Дверь открыла бабка – хозяйка квартиры. Откровенно говоря, к этому моменту я напрочь забыл о её существовании, настолько тихо она жила. И кажется, даже не слышал её голоса. А тут – пожалуйста: стоит, божий одуванчик.
Уставились на меня, прошамкала:
— Чего надо?
Я назвал имя подруги.
— Уехала твоя подружайка… — ответила бабка. – Мать у неё Москве, в больнице… Рак… Спасти можно, но лекарства очень дорогие… Девка с ума сходила, думала, где денег добыть… А вчера, значит, нашла… Ты что ли дал?
Я отрицательно покачал головой. Спросил, не оставила ли она адреса.
— Нет, — отрезала бабка и хлопнула дверью перед моим носом.

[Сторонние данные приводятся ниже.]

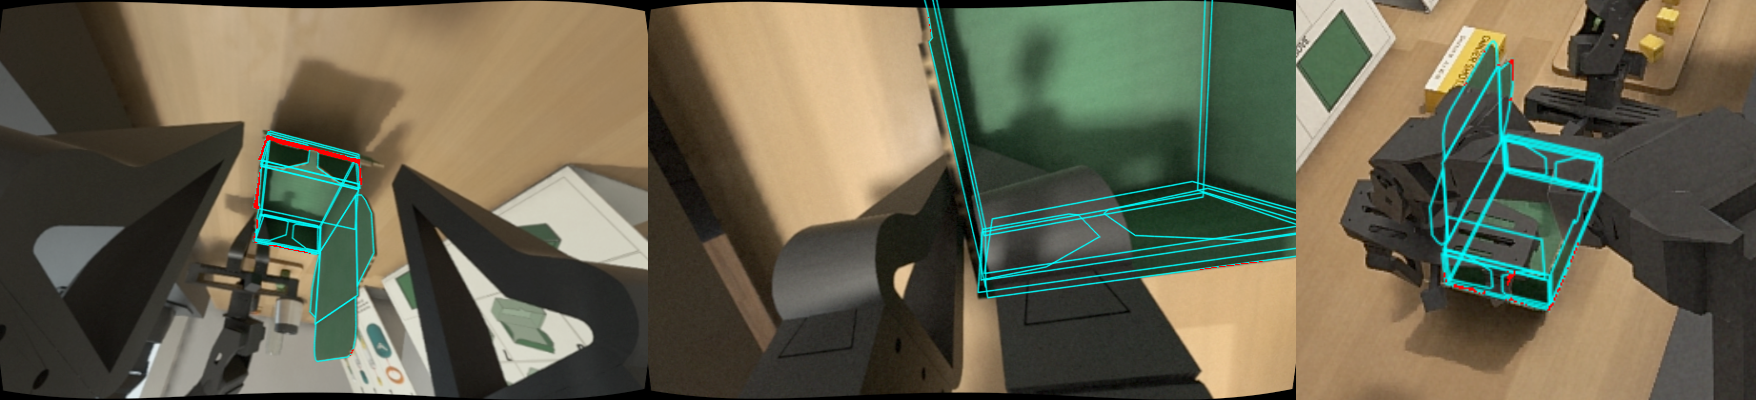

Поначалу я места себе не находил.
Всё ездил туда, смотрел на окна.
Ждал: вдруг появится тот самый, знакомый до малейшей чёрточки силуэт? Потом это стало происходить реже и реже, наконец, поездки сошли на нет. Жизнь продолжалась. И события с финансовыми флористами становились всё тусклее и тусклее, будто взгляд сквозь стекло, оцарапанное множеством крохотных дней-песчинок.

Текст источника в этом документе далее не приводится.